Se trasliamo queste idee nel mercato turistico si delinea un viaggiatore del prossimo futuro attento alla scoperta degli stili di vita sani e culturalmente rilevanti per le comunità di appartenenza in cui si imparano “cose” e si torna a casa più ricchi di prima sapendo di essere stati responsabili nei confronti del mondo in cui viviamo. Detto in etichette: turismo enogastronomico, turismo delle radici, wellness, detox, turismo ispirazionale, turismo di trasformazione, ecc ecc

In soldoni? Il viaggiatore post-covid 19 è perfetto per le micro e piccole destinazioni dove gli stili di vita sono ancora autentici, l’ambiente e il territorio sono tutelati da forme di vita sociale non eccessivamente invasiva e il rapporto con la natura e la sua biodiversità è prevalentemente armonico grazie ad ecosistemi economici non massivi e distruttivi. E ancora, la maggior parte delle tradizioni e del Patrimonio Immateriale del nostro paese è custodito proprio nelle destinazioni e nei territori a mala pena lambiti dal fenomeno economico del turismo.

Ecco perché anche oggi in pieno tsunami Coronavirus possiamo sostenere che l’offerta turistica delle piccole destinazioni potrebbe essere la prima a ripartire dopo il lockdown per due motivi:

  1. Rispecchia in toto quanto scritto poco fa: uno stile di vita attento al benessere psico-fisico delle persone
  2. Perché in un contesto in cui il 25% degli operatori turistici in-destinazione rischia il fallimento è anche vero che molto probabilmente il turismo nel nostro paese riprenderà piede grazie agli spostamenti interni Italia-Italia. E in questa ottica è facile immaginare che i movimenti avverranno dai grandi centri urbani in direzione della miriade di piccole gemme che riempiono la penisola e le sue isole.

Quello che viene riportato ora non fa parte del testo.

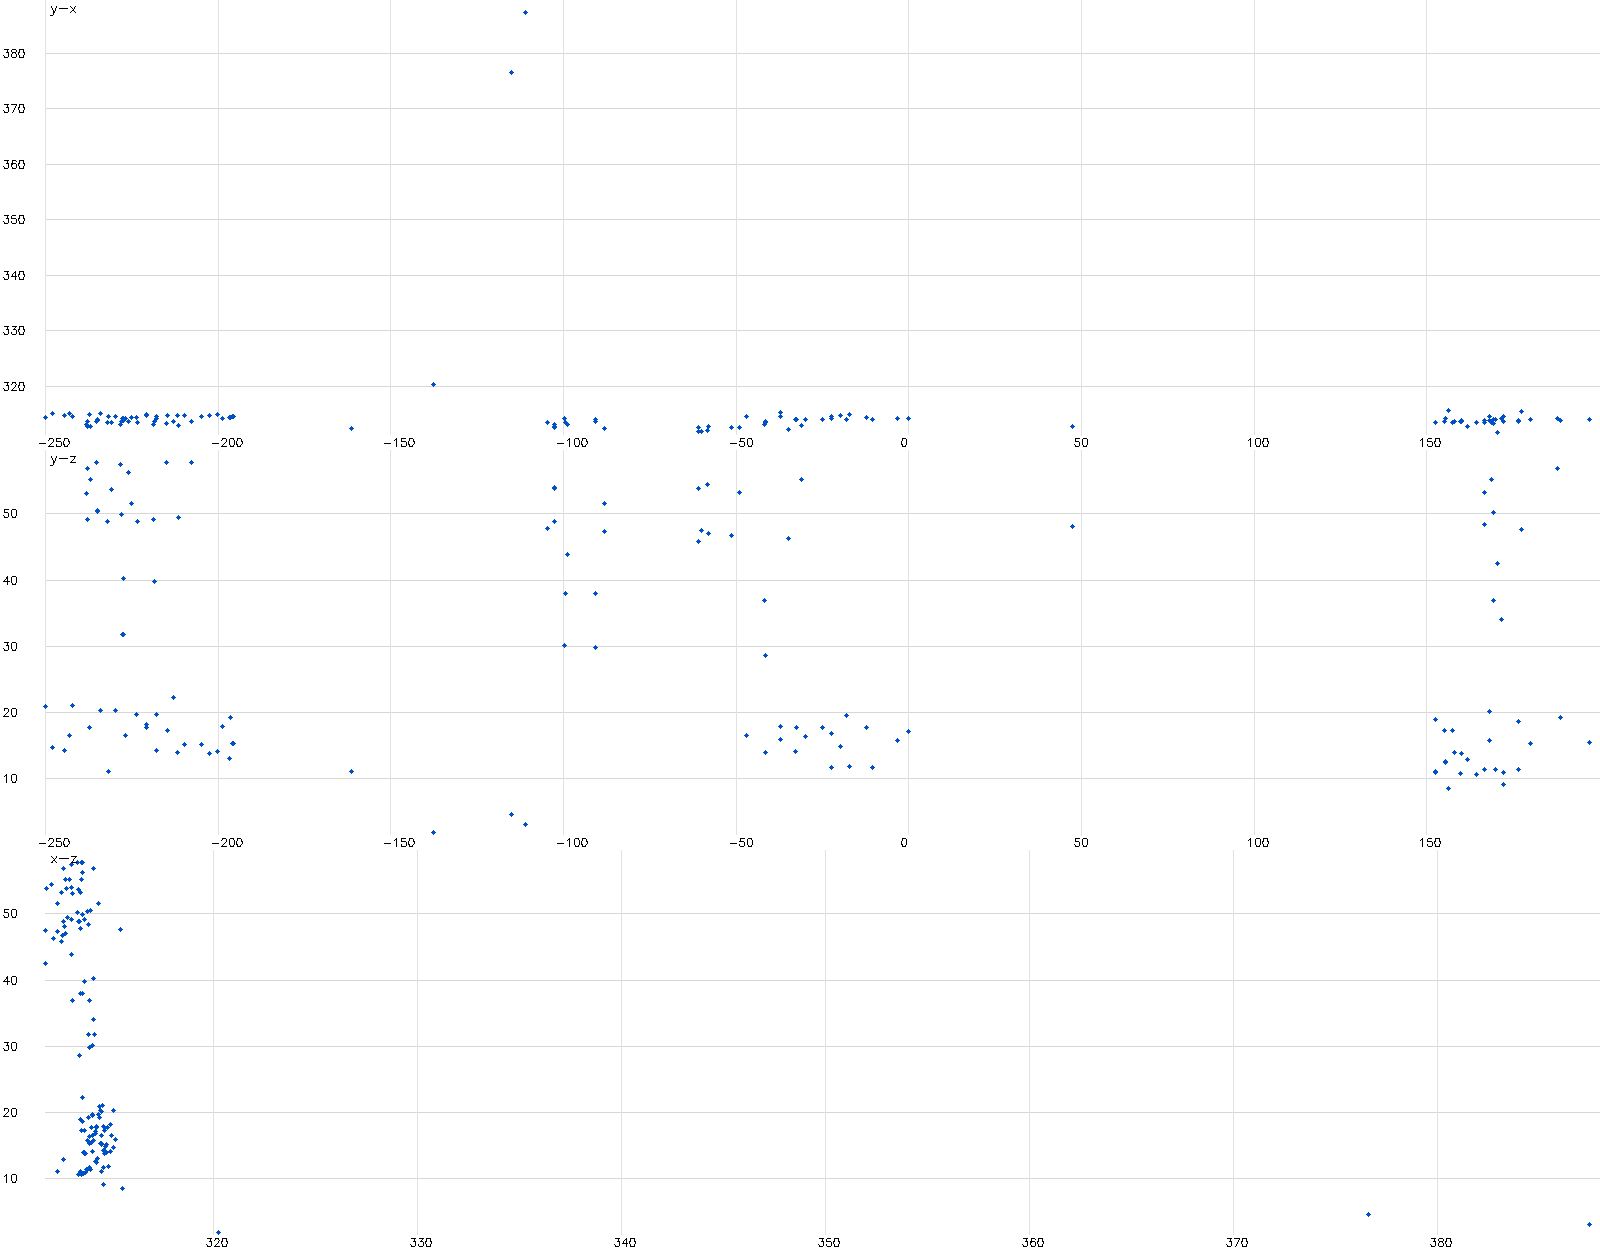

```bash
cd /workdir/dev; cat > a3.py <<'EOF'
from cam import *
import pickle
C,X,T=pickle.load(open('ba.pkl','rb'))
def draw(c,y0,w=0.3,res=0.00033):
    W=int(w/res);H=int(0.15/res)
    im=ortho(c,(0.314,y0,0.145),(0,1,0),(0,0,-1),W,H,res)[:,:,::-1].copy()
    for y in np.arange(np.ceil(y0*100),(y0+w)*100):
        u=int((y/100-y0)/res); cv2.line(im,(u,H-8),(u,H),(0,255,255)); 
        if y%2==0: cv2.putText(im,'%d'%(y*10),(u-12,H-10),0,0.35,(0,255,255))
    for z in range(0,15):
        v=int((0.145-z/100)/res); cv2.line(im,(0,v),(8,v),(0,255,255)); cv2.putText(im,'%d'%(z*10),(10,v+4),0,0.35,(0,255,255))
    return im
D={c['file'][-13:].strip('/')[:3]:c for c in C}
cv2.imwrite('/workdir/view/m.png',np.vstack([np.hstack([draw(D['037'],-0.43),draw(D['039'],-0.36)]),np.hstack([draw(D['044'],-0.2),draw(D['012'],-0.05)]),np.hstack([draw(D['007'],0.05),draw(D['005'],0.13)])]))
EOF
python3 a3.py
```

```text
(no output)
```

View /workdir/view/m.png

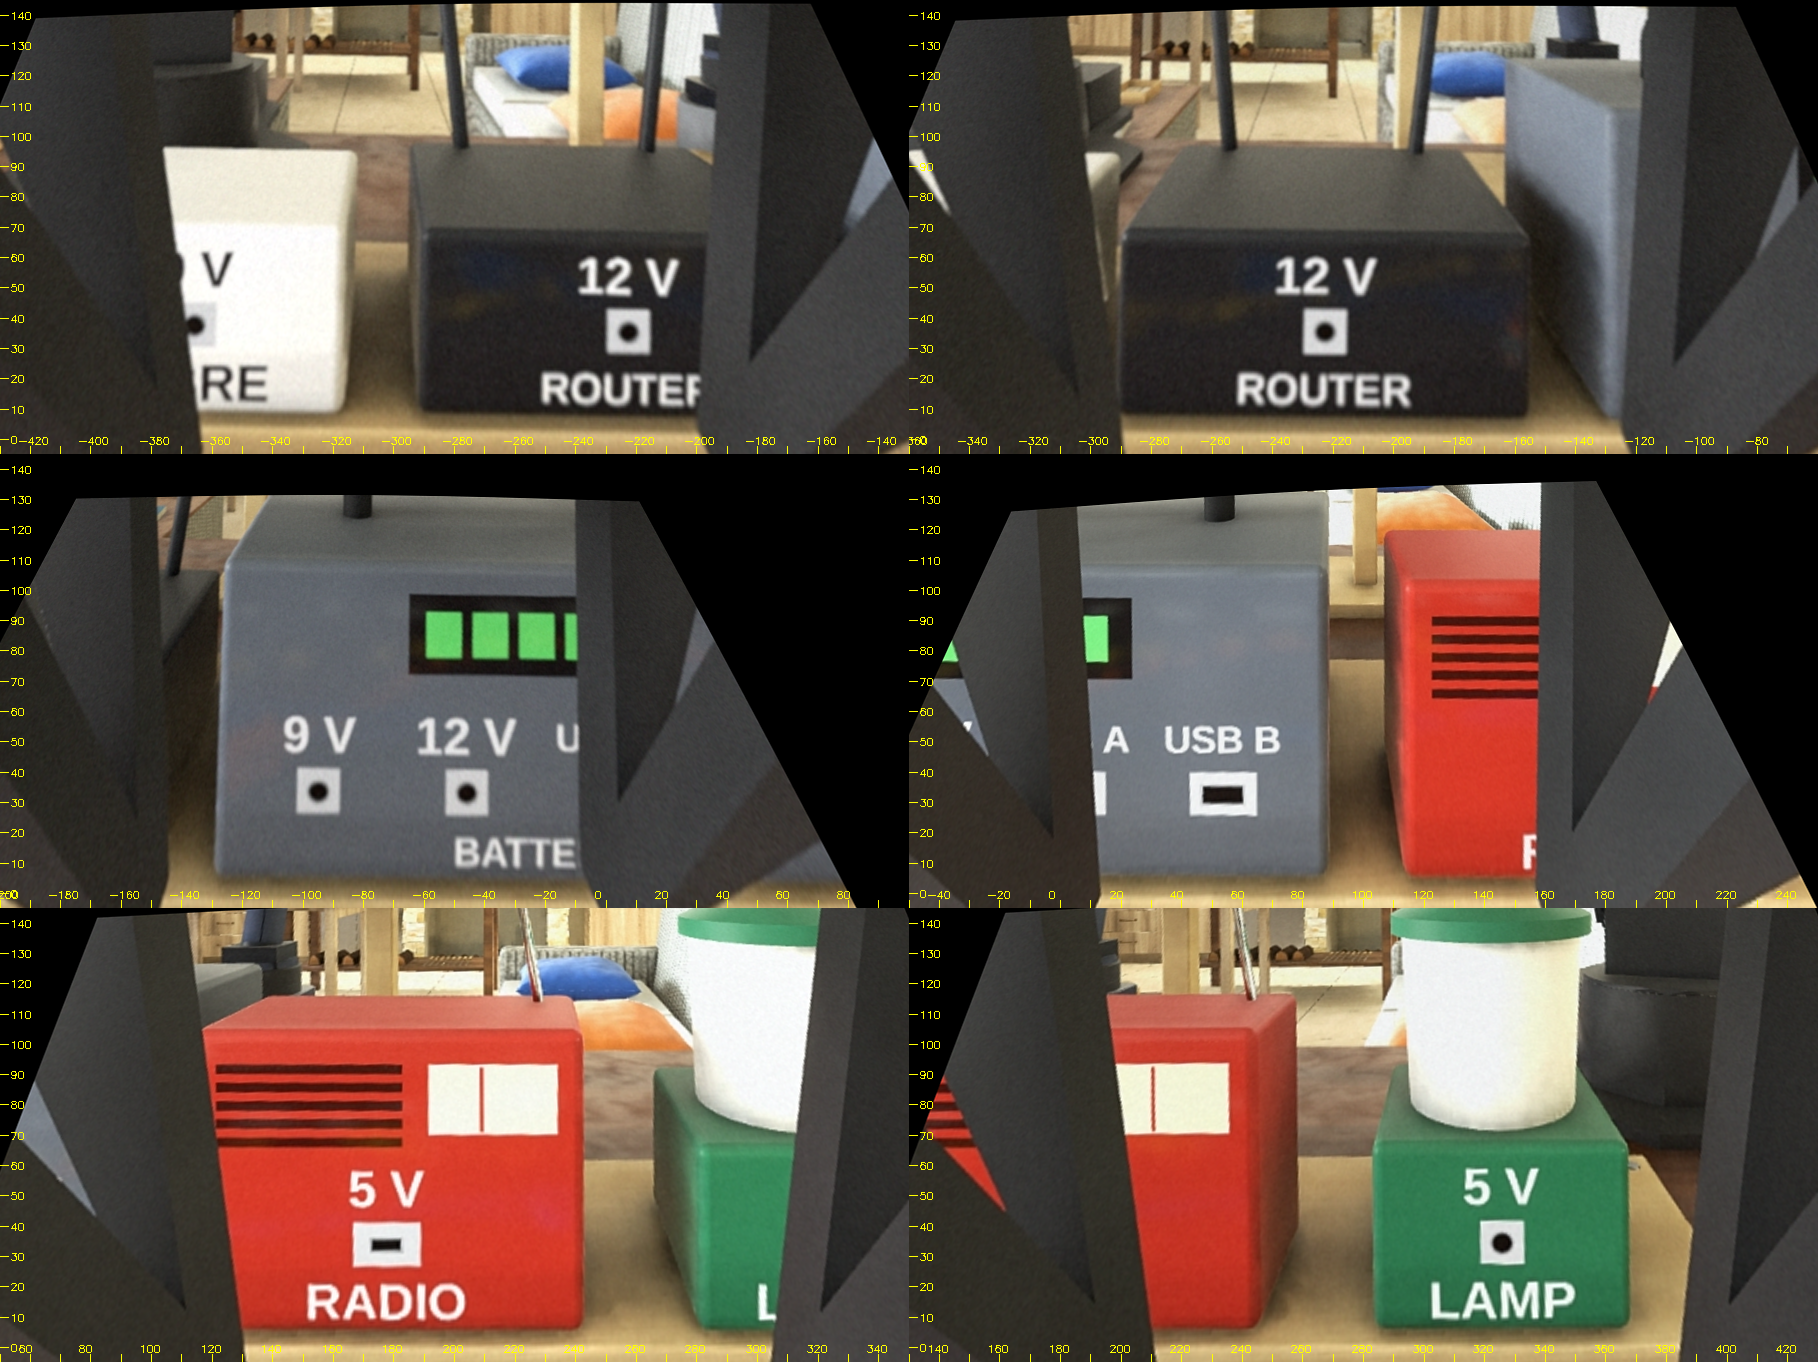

In Europa il trend pre-crisi era già in linea con quanto sostengo al punto 2, infatti secondo dati Trivago 2019, il 60% dei flussi turistici sono di tipo domestico (a livello continentale) mentre la ricerca “Viaggi e vacanze” dell’ISTAT parla del 76% di viaggiatori italiani che rimangono nel bel paese (con una flessione negativa del 12% rispetto all’anno precedente).

È difficile dubitare del fatto che, mai come adesso, gli Italiani saranno ancora più spinti a scoprire il loro stesso paese. Il nostro paese. Sempre a livello europeo, i dati Trivago supportano e confermano l’idea per cui i cittadini del nostro continente sono i più attratti dalle destinazioni meno battute.

In conclusione… beh, forse una conclusione adesso non c’è, troppa incertezza sul futuro ma possiamo immaginare con una certa cognizione di causa che qualche spiraglio in fondo al tunnel comincia ad intravedersi.

Il post-pandemia sarà la stagione delle destinazioni dell’undertourism italiane. Borghi, aree rurali, cittadine di provincia, paesi di montagna, spiagge insolite, località termali: sarà il vostro momento!